After a while - two point seven eight minutes, to be precise - she speaks again. “How much of it was an act?”

What a question to ask someone who’s been performing his whole life. “What part, exactly?” There is something strangled about his voice, he notes.

“That overexcited young lieutenant I met on my way here five years ago, who…” She shrugs a little here. “Who pursued me so ardently and so… clumsily. Was that to throw me off the scent?” There is the tiniest quiver in her voice, something most people wouldn’t notice. The smallest of flickering of her eyes, as though she’s terrified of the answer.

That part of Julian that will always be half-in-love with his friend, Worf or no Worf, allows itself to feel moderately smug. It is also the part of him that hastens to reassure her. “No. Not in the slightest. The first time I saw you, I thought you were the most beautiful woman I’d ever seen and I wished desperately for…” He winces, thinking of his younger self. “Well, any kind of social skills, really.”

She laughs, and her face lights up. “You weren’t so bad.”

“I must have done something right.” At her expression, he hastens to explain. “To still be your friend, despite all that silliness.”

“We are still friends, aren’t we?” She is solemn, as though there might be some chance he’d say no.

“Yes, of course.
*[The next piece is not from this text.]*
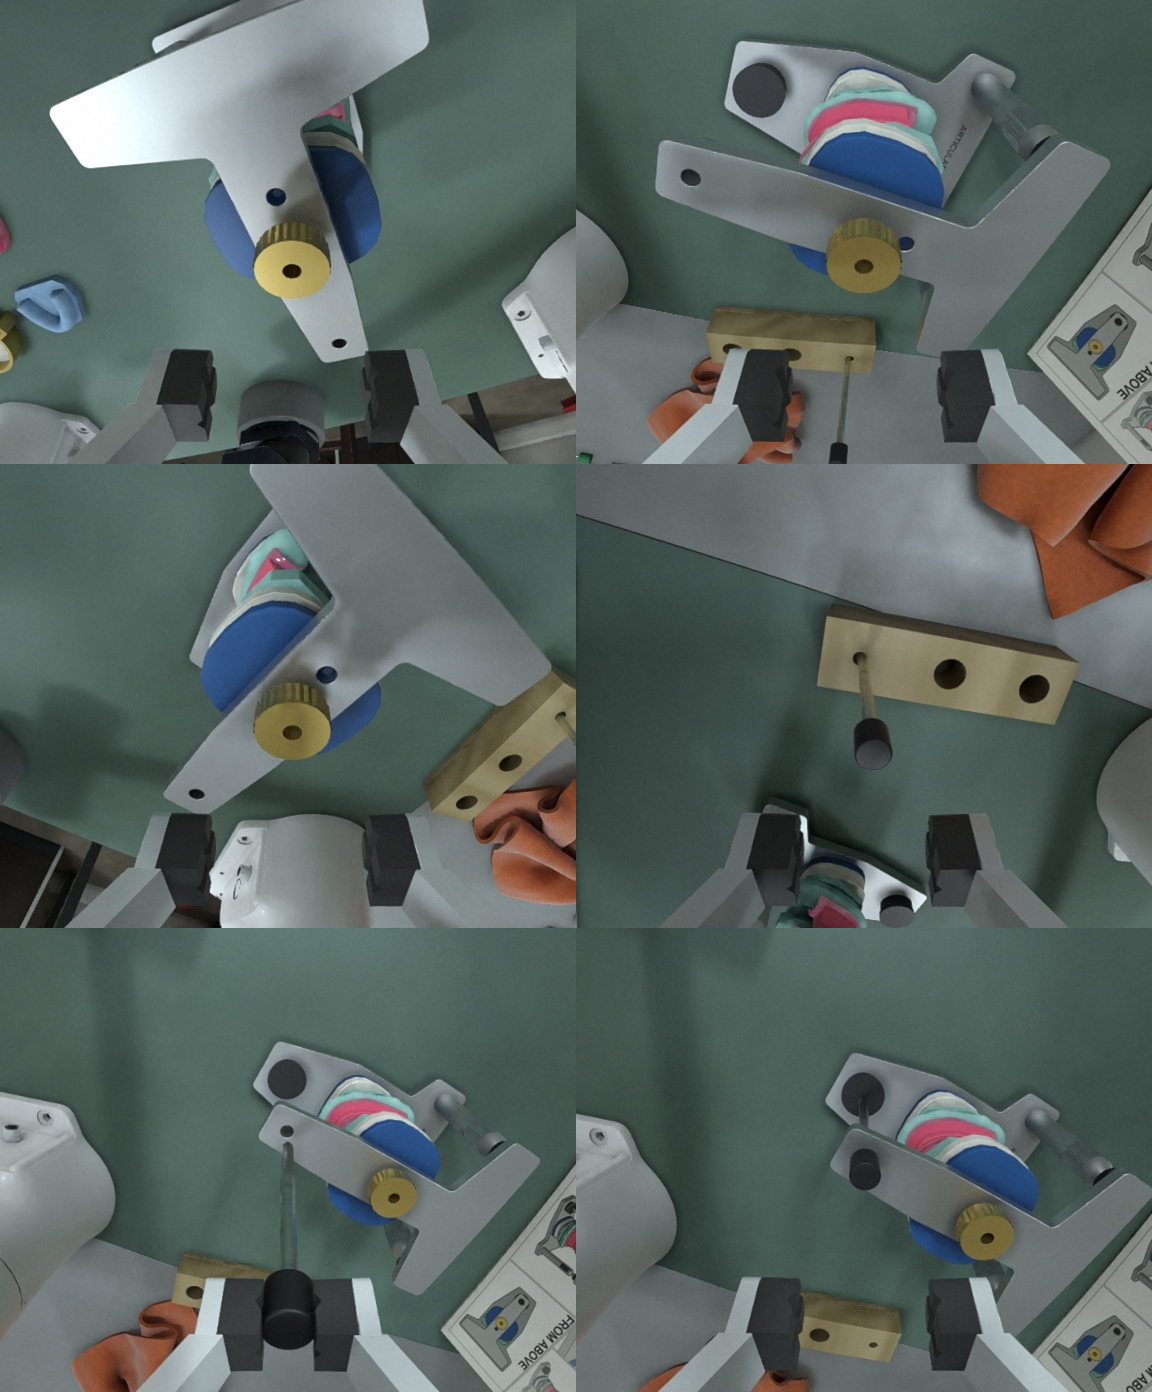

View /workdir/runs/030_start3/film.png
Aren’t we?” Now he’s alarmed. He can feel his pulse racing, and orders it to calm down.

“I suppose,” she says slowly. “If I’m not too… backward for you.” She tries to look serious, but there’s a giveaway twitch at the corner of her mouth.

“I’ll do my best to cope,” he says earnestly, and smiles.
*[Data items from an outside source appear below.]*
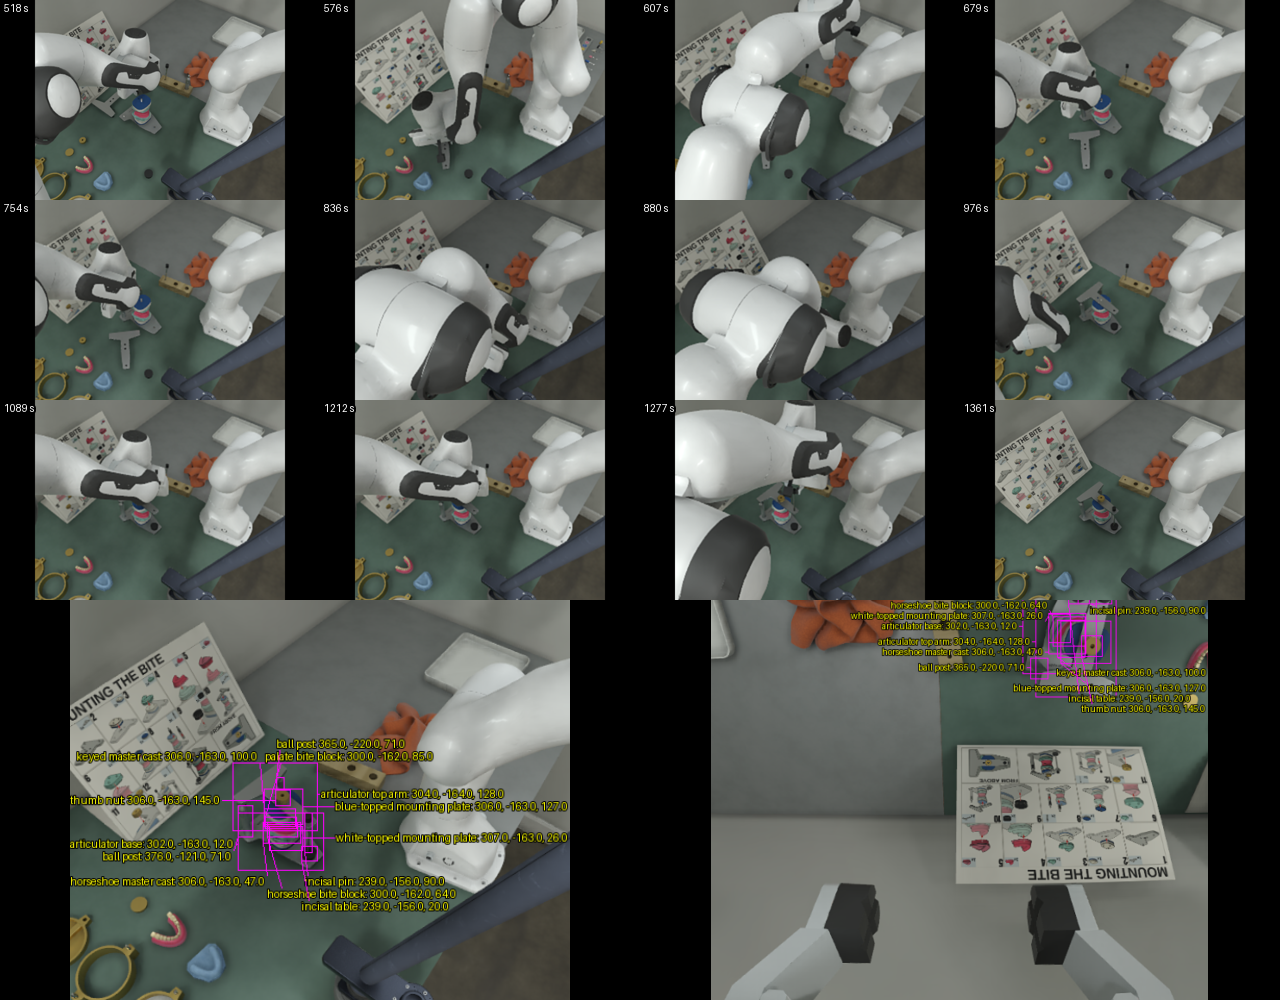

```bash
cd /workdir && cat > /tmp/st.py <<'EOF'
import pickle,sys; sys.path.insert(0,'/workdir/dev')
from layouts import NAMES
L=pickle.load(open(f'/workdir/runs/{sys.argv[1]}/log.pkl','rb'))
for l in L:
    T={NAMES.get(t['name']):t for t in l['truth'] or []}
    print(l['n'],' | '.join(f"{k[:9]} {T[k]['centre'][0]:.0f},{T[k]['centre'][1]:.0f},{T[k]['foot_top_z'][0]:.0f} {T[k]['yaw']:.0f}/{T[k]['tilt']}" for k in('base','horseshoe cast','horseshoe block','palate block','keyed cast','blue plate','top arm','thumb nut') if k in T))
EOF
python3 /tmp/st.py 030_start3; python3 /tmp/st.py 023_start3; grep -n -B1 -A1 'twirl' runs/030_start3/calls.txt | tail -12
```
“I wouldn’t want to hold you back.” She smirks.

“Goodnight, Jadzia,” he says.

She pauses for another moment - shorter this time, thirty-seven seconds - at the door, like she’s memorising his face. “It’s still you,” she says, finally.

Relief floods through him as he returns to bed, though he knows there is a part of him that is nothing like the man she knows. The part that can keep secrets for decades, the part that calculates everything, absolutely everything. Of course he gets things wrong sometimes; he miscalculated his pursuit of her entirely. He is not infallible.

And he is not entirely sure he deserves her forgiveness, just yet, but as he pulls the covers over his head he realises that she hasn’t granted it yet.

The part of him that is most raw, the part that values his friendship with her so very much, hopes desperately he is not in error when he assesses their conversation and hopes, so very much, that the forgiveness is implied.